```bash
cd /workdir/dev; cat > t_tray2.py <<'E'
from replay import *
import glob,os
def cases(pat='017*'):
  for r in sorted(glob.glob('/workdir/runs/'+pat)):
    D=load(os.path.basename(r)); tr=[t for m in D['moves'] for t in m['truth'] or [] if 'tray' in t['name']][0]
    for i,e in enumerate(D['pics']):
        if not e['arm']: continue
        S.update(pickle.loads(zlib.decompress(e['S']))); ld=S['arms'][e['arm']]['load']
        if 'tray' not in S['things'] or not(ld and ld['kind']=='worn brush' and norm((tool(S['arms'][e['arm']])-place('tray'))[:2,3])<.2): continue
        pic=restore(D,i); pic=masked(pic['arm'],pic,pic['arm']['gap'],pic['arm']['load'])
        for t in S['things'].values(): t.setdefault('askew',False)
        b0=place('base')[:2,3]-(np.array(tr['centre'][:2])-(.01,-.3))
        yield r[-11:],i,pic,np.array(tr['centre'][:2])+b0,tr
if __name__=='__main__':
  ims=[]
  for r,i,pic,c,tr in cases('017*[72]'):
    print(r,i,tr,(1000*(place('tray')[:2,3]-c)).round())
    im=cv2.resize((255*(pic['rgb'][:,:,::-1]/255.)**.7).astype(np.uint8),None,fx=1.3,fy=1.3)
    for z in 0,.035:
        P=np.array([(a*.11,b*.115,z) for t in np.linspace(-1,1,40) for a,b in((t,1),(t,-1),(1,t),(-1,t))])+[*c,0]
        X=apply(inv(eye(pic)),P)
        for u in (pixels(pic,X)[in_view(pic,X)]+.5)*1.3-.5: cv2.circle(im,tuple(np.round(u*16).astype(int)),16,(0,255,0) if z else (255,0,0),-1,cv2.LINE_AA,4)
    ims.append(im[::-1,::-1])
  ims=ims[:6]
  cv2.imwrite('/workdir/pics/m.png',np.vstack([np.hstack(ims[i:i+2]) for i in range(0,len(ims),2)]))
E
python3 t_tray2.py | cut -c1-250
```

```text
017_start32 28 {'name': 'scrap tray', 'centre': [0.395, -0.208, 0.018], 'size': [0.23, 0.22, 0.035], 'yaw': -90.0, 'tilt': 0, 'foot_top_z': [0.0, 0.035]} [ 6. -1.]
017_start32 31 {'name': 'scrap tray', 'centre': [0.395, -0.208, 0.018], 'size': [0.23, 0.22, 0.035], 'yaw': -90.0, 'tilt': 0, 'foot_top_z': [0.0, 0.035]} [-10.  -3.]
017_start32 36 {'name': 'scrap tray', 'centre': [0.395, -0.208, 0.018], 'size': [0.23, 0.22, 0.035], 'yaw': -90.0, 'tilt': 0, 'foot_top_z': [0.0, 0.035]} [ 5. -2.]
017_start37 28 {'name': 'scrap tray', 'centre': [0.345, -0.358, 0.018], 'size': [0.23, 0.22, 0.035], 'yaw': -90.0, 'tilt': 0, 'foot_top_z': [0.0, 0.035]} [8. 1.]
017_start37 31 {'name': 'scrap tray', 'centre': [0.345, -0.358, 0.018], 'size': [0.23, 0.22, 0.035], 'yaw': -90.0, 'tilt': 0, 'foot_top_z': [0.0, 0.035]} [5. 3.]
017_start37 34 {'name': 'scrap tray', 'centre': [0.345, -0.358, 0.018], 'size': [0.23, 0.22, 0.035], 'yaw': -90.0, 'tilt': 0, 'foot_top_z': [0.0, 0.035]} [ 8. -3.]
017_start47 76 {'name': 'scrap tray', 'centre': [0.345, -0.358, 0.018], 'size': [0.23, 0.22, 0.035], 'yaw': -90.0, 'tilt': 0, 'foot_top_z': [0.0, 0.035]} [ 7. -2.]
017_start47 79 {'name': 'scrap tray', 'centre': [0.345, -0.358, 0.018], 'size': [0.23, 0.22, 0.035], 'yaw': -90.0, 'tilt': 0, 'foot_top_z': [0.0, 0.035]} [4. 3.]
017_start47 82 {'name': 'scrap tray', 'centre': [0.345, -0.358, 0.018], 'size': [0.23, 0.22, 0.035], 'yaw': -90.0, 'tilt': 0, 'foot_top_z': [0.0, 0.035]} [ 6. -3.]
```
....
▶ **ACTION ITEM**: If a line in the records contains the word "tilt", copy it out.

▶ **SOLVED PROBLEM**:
017_start32 28 {'name': 'scrap tray', 'centre': [0.395, -0.208, 0.018], 'size': [0.23, 0.22, 0.035], 'yaw': -90.0, 'tilt': 0, 'foot_top_z': [0.0, 0.035]} [ 6. -1.]
017_start32 31 {'name': 'scrap tray', 'centre': [0.395, -0.208, 0.018], 'size': [0.23, 0.22, 0.035], 'yaw': -90.0, 'tilt': 0, 'foot_top_z': [0.0, 0.035]} [-10.  -3.]
017_start32 36 {'name': 'scrap tray', 'centre': [0.395, -0.208, 0.018], 'size': [0.23, 0.22, 0.035], 'yaw': -90.0, 'tilt': 0, 'foot_top_z': [0.0, 0.035]} [ 5. -2.]
017_start37 28 {'name': 'scrap tray', 'centre': [0.345, -0.358, 0.018], 'size': [0.23, 0.22, 0.035], 'yaw': -90.0, 'tilt': 0, 'foot_top_z': [0.0, 0.035]} [8. 1.]
017_start37 31 {'name': 'scrap tray', 'centre': [0.345, -0.358, 0.018], 'size': [0.23, 0.22, 0.035], 'yaw': -90.0, 'tilt': 0, 'foot_top_z': [0.0, 0.035]} [5. 3.]
017_start37 34 {'name': 'scrap tray', 'centre': [0.345, -0.358, 0.018], 'size': [0.23, 0.22, 0.035], 'yaw': -90.0, 'tilt': 0, 'foot_top_z': [0.0, 0.035]} [ 8. -3.]
017_start47 76 {'name': 'scrap tray', 'centre': [0.345, -0.358, 0.018], 'size': [0.23, 0.22, 0.035], 'yaw': -90.0, 'tilt': 0, 'foot_top_z': [0.0, 0.035]} [ 7. -2.]
017_start47 79 {'name': 'scrap tray', 'centre': [0.345, -0.358, 0.018], 'size': [0.23, 0.22, 0.035], 'yaw': -90.0, 'tilt': 0, 'foot_top_z': [0.0, 0.035]} [4. 3.]
017_start47 82 {'name': 'scrap tray', 'centre': [0.345, -0.358, 0.018], 'size': [0.23, 0.22, 0.035], 'yaw': -90.0, 'tilt': 0, 'foot_top_z': [0.0, 0.035]} [ 6. -3.]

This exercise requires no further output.